Blood-Based Liquid Biopsy Identifies Prostate Cancer Patients Likely to Develop Resistance to Docetaxel Treatment

A blood-based liquid biopsy method identified prostate cancer patients likely to become resistant to the commonly used chemotherapeutic agent docetaxel.

Docetaxel is a cytotoxic chemotherapeutic agent. Because docetaxel is a cell-cycle-specific agent, it is cytotoxic to all dividing cells in the body. This includes tumor cells as well as hair follicles, bone marrow, and other germ cells. Docetaxel treatment has been shown to significantly improve overall survival (OS) in metastatic castration-resistant prostate cancer (mCRPC), and recently has been used as chemo-hormonal therapy in metastatic hormone-sensitive prostate cancer (mHSPC). However, a proportion of patients treated with DOC have inherent or acquired resistance.
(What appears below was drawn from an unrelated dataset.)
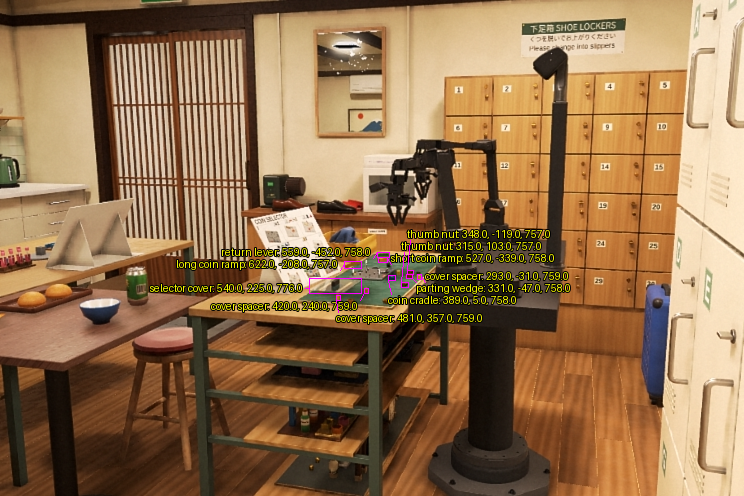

Investigators at Queen Mary University of London (United Kingdom) examined the potential of a liquid biopsy approach for predicting which prostate cancer patients would become resistant to docetaxel.

For this study, the investigators employed the ANGLE (Guildford, United Kingdom) Parsortix blood filtration system to capture circulating tumor cells (CTCs) based on their larger size compared to other components in the blood, such as white blood cells.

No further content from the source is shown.